融資実行日の交渉と実例について教えてください

2017年10月26日

引渡し日と融資日は同じ日が原則です

住宅ローンは物件に第一順位の抵当権を設定します。つまり債務の返済を物件の処分価値で担保するためです。

その抵当権を設定せずにカネを出すとどうなるか?

後でちゃんと設定しますから信用してください。

なんて言われたとして、です。翌日銀行員が家に行くと会ったことも無い人が住んでいて、『ハァ?誰おまえ?』なんて言われたら、貸したお金は返ってきません。

このとき住んでいた人は法律上、『善意の第三者』という地位にいて、法律はそういう人の権利を守るようになってます。
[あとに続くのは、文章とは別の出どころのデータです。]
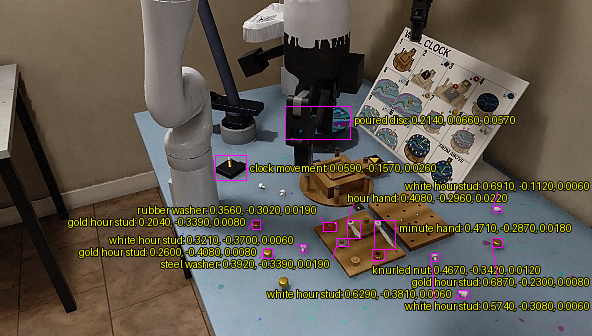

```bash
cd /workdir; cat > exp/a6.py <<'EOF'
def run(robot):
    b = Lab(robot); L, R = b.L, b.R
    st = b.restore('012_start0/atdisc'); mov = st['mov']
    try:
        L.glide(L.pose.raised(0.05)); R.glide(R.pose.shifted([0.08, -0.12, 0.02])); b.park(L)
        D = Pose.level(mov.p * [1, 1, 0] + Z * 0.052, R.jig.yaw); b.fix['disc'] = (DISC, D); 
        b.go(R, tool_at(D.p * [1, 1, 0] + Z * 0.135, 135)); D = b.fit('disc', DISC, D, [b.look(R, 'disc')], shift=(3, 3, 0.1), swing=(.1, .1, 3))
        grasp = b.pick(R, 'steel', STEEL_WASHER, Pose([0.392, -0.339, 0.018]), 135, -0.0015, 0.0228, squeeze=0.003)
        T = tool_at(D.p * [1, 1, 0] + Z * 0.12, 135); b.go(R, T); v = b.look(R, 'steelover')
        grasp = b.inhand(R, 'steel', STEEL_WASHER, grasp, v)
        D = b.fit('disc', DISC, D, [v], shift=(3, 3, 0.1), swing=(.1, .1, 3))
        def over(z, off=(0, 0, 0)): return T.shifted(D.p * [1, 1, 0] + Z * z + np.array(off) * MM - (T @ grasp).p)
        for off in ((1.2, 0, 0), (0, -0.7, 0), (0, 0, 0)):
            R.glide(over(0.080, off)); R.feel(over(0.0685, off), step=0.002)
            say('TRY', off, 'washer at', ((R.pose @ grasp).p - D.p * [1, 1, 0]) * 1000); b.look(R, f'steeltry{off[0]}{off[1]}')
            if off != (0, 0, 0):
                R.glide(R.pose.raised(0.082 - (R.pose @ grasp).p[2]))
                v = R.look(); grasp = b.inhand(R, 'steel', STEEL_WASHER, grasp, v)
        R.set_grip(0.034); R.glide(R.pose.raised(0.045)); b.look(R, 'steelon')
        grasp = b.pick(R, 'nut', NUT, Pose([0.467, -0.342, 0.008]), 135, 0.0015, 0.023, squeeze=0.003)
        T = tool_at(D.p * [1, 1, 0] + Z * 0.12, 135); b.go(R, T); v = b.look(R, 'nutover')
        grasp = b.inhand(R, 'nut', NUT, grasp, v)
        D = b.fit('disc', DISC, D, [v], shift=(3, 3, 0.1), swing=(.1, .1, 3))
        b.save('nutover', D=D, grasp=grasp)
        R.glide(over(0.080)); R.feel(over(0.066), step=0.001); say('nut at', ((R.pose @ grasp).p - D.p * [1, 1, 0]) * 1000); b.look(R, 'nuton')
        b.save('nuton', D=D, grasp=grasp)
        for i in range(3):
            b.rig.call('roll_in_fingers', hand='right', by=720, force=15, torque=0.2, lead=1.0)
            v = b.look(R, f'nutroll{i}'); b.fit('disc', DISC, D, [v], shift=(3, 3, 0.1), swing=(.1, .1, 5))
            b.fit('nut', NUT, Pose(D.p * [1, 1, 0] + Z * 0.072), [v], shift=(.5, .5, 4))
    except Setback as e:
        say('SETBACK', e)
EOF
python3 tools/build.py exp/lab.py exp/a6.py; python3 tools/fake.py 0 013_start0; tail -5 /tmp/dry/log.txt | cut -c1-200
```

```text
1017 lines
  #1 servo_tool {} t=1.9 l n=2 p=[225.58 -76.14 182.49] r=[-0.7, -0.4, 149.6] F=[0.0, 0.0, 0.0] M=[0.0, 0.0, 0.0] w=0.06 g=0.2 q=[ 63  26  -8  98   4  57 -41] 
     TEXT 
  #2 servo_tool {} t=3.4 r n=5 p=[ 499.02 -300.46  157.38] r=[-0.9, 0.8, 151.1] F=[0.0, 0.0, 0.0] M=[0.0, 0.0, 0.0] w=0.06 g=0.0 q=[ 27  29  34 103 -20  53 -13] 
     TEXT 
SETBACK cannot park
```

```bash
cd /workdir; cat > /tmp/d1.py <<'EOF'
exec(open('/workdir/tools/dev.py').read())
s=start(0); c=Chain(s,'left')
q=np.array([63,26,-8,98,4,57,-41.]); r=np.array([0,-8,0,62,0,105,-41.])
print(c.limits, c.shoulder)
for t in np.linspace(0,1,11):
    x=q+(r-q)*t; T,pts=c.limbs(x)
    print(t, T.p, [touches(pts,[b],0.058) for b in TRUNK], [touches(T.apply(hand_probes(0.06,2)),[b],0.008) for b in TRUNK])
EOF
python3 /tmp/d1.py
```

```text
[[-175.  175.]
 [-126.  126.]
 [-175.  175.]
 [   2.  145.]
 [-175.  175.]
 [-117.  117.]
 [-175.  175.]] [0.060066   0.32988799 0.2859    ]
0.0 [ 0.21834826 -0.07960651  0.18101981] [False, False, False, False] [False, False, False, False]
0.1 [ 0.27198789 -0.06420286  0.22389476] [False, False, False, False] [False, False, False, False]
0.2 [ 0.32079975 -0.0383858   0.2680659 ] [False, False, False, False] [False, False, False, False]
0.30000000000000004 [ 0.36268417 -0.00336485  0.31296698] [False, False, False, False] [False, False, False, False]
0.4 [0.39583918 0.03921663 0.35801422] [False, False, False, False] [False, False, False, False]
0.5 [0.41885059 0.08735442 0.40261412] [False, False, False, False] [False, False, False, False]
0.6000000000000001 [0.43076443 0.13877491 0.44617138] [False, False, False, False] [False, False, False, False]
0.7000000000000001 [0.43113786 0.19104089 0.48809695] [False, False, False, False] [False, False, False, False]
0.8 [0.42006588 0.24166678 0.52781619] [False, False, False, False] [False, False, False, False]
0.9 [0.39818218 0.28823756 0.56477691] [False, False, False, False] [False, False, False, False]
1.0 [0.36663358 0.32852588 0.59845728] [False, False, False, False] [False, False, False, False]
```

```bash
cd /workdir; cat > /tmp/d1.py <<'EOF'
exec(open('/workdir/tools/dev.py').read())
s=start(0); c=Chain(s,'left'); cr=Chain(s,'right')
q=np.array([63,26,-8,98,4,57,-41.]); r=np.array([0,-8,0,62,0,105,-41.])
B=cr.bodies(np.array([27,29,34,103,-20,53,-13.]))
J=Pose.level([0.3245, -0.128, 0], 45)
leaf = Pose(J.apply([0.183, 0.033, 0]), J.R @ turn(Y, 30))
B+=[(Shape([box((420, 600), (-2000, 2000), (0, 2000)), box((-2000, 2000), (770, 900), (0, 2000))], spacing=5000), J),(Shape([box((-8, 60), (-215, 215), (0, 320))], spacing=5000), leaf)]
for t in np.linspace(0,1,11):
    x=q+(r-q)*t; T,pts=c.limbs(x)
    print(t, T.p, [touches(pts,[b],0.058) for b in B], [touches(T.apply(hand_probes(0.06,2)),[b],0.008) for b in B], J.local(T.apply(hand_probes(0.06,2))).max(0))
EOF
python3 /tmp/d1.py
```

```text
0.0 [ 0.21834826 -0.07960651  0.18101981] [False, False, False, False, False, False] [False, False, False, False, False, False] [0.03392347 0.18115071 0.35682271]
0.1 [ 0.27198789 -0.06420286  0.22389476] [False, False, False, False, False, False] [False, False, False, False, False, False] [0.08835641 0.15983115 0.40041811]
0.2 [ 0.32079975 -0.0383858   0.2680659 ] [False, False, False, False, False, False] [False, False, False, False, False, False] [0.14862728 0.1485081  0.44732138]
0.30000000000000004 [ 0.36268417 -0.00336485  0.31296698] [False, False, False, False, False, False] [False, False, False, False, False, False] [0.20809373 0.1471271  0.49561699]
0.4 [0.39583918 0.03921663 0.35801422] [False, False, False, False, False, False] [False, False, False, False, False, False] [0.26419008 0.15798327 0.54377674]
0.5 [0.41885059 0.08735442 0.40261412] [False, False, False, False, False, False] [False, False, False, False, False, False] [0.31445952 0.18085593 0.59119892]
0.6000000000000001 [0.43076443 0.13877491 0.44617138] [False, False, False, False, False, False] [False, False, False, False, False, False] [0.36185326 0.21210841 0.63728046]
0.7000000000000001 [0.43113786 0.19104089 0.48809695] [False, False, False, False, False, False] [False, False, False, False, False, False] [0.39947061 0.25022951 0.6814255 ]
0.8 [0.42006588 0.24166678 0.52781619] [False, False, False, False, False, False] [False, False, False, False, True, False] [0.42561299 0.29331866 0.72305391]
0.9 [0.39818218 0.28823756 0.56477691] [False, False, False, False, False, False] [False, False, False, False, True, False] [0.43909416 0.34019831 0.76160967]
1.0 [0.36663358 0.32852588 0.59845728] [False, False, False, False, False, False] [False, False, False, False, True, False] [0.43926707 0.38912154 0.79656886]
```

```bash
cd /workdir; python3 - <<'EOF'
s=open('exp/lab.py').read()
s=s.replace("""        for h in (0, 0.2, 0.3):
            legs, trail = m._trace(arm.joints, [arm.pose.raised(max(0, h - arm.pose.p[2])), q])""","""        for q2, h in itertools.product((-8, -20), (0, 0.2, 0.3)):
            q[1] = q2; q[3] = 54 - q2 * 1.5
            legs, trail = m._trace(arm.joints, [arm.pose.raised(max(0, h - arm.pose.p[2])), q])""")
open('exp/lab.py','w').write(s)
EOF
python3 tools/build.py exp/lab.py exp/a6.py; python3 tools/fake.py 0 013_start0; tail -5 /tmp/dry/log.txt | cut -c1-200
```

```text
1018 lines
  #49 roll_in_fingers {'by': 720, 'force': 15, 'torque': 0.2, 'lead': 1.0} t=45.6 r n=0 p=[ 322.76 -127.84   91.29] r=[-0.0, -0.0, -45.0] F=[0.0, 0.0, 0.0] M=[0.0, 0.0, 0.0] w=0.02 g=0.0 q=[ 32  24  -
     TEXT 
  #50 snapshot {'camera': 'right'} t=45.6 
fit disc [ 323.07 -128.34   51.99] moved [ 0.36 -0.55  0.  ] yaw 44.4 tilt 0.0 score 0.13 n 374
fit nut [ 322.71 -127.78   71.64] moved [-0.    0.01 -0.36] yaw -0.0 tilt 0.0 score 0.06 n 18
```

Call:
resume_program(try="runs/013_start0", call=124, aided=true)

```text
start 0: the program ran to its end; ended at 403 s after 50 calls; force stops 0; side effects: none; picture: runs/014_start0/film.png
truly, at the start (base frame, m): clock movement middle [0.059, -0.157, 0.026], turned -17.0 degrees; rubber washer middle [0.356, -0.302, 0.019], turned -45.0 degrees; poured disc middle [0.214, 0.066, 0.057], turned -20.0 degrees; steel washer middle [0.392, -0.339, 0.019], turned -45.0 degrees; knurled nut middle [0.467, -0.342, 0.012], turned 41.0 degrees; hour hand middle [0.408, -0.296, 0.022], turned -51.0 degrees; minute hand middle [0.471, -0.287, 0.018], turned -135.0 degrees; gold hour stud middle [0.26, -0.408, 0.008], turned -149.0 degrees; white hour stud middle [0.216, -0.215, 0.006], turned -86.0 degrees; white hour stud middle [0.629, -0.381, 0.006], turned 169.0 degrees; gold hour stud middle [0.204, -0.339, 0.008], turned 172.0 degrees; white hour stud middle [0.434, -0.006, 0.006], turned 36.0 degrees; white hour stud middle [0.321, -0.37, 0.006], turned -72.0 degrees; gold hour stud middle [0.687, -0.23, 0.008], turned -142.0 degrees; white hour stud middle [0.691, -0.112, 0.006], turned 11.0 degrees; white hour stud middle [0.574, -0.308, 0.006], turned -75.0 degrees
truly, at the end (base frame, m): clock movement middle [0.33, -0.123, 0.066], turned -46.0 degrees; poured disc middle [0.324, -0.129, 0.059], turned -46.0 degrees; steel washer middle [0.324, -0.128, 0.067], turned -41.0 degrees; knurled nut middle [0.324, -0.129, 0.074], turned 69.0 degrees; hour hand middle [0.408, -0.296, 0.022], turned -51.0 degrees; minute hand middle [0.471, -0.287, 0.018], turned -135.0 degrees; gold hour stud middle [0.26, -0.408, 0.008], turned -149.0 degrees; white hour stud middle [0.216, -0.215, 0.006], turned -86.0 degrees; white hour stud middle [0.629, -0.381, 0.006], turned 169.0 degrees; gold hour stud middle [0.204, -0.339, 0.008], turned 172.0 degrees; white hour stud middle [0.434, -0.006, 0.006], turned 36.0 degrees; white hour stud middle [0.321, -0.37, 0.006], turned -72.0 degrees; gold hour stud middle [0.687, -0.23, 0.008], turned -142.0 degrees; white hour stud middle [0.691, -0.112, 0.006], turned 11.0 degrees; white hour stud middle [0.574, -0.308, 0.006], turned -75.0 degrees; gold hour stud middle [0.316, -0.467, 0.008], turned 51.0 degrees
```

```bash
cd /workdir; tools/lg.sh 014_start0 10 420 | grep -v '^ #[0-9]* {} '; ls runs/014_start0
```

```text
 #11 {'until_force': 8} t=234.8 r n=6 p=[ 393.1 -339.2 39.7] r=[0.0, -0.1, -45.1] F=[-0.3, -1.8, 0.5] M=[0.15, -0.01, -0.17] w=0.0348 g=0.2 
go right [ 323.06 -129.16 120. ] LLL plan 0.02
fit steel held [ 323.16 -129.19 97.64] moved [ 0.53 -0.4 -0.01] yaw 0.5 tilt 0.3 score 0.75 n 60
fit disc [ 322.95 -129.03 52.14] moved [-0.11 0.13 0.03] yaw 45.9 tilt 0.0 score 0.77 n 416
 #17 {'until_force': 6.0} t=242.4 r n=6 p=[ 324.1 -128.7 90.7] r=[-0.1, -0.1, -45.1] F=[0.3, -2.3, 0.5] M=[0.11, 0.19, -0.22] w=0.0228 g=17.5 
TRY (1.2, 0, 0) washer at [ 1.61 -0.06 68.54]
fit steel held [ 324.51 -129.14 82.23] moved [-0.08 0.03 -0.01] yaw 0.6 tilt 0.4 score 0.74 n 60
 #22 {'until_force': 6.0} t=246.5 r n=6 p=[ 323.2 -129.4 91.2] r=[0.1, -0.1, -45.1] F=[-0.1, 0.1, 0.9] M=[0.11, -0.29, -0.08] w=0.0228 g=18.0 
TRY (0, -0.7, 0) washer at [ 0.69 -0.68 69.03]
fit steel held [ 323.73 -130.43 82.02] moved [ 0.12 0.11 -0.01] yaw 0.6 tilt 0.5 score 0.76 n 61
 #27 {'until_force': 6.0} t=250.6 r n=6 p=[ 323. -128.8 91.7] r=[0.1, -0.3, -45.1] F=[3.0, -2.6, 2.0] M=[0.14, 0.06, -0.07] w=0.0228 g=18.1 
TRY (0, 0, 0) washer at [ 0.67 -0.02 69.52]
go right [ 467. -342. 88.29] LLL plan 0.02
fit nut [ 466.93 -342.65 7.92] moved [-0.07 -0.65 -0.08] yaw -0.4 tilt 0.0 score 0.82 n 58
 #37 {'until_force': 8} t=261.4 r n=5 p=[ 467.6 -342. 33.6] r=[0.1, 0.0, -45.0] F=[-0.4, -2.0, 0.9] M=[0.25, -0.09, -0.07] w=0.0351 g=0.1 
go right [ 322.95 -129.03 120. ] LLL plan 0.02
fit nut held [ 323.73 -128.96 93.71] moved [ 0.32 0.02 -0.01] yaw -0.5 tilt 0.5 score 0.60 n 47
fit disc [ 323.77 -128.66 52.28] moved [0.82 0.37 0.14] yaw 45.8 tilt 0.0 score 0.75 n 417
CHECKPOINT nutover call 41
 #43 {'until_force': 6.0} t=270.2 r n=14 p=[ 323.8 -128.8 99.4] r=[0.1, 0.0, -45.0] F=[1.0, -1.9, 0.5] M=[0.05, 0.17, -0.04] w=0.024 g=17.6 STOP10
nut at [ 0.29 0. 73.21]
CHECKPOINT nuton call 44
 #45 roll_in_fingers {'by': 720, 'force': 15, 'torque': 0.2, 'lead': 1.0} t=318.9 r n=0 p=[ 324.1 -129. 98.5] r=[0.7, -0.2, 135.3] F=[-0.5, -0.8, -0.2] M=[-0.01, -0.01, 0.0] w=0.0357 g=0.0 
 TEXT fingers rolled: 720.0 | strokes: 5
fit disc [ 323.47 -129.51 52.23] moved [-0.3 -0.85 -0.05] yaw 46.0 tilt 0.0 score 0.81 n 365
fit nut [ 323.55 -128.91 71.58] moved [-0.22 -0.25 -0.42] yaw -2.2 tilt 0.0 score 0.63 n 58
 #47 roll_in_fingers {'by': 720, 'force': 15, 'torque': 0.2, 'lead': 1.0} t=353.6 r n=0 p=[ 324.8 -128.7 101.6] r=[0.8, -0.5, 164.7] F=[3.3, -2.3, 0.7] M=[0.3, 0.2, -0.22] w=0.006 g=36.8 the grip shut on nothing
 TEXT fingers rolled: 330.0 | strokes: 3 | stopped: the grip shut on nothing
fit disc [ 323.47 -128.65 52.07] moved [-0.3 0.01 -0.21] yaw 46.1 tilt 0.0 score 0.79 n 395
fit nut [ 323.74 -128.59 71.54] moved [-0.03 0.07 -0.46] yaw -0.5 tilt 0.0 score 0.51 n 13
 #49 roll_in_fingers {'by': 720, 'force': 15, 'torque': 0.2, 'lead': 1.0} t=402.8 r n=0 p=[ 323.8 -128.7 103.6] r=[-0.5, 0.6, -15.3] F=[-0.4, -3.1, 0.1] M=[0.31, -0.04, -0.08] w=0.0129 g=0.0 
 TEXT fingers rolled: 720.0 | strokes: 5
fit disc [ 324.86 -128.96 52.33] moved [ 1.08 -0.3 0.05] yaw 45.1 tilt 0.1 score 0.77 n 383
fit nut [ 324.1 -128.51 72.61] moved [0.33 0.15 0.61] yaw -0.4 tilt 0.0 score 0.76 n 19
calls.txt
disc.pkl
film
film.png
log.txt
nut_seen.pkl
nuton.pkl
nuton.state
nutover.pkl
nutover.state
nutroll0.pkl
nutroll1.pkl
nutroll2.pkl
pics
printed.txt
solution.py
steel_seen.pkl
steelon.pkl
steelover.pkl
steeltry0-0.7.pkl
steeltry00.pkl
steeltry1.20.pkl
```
ですから、融資の実行の日というのは、物件の所有者と必ず対面で抵当権の設定手続きを行い、その上でお金を振り込むというのが実務なんですよね。

物件の所有者であることを示すために、その前もって住民票を移すとか色々な手順はありますけど、

抵当権の設定と融資の実行(お金の振り込み)は同時に行う(抵当権が一瞬先)。

これは大原則なんです。

工務店や売り手との関係でも同じことです。銀行から融資が下りないと物件の代金を払えませんよね。土壇場で融資が下りない、という可能性だって十分考えられんす。

なので、物件の引き渡しと所有権の登記は、融資の実行日でないとダメなんです。

今日は、融資の実行月の交渉をする方からのご相談です。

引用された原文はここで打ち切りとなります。